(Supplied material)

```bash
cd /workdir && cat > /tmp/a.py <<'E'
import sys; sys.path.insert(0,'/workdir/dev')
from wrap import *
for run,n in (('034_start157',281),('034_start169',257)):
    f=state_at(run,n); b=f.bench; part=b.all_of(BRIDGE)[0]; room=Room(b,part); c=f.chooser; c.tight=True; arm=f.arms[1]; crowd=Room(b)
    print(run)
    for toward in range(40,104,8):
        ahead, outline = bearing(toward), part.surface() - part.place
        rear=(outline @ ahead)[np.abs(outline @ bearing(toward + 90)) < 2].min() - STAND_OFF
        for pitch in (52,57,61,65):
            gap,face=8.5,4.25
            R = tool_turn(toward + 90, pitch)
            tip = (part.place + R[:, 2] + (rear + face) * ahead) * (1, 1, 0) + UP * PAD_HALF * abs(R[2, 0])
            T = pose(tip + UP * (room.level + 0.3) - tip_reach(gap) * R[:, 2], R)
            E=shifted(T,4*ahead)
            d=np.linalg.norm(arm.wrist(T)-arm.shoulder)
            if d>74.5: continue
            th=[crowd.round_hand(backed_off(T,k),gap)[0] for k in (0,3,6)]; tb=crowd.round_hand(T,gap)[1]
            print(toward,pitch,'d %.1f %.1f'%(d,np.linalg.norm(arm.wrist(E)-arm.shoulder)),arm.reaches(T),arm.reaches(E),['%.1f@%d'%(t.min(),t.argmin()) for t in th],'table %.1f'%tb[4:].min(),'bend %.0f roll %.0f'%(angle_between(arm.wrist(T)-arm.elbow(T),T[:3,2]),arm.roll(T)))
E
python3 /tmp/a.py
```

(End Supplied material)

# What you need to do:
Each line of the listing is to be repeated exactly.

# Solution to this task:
```bash
cd /workdir && cat > /tmp/a.py <<'E'
import sys; sys.path.insert(0,'/workdir/dev')
from wrap import *
for run,n in (('034_start157',281),('034_start169',257)):
    f=state_at(run,n); b=f.bench; part=b.all_of(BRIDGE)[0]; room=Room(b,part); c=f.chooser; c.tight=True; arm=f.arms[1]; crowd=Room(b)
    print(run)
    for toward in range(40,104,8):
        ahead, outline = bearing(toward), part.surface() - part.place
        rear=(outline @ ahead)[np.abs(outline @ bearing(toward + 90)) < 2].min() - STAND_OFF
        for pitch in (52,57,61,65):
            gap,face=8.5,4.25
            R = tool_turn(toward + 90, pitch)
            tip = (part.place + R[:, 2] + (rear + face) * ahead) * (1, 1, 0) + UP * PAD_HALF * abs(R[2, 0])
            T = pose(tip + UP * (room.level + 0.3) - tip_reach(gap) * R[:, 2], R)
            E=shifted(T,4*ahead)
            d=np.linalg.norm(arm.wrist(T)-arm.shoulder)
            if d>74.5: continue
            th=[crowd.round_hand(backed_off(T,k),gap)[0] for k in (0,3,6)]; tb=crowd.round_hand(T,gap)[1]
            print(toward,pitch,'d %.1f %.1f'%(d,np.linalg.norm(arm.wrist(E)-arm.shoulder)),arm.reaches(T),arm.reaches(E),['%.1f@%d'%(t.min(),t.argmin()) for t in th],'table %.1f'%tb[4:].min(),'bend %.0f roll %.0f'%(angle_between(arm.wrist(T)-arm.elbow(T),T[:3,2]),arm.roll(T)))
E
python3 /tmp/a.py
```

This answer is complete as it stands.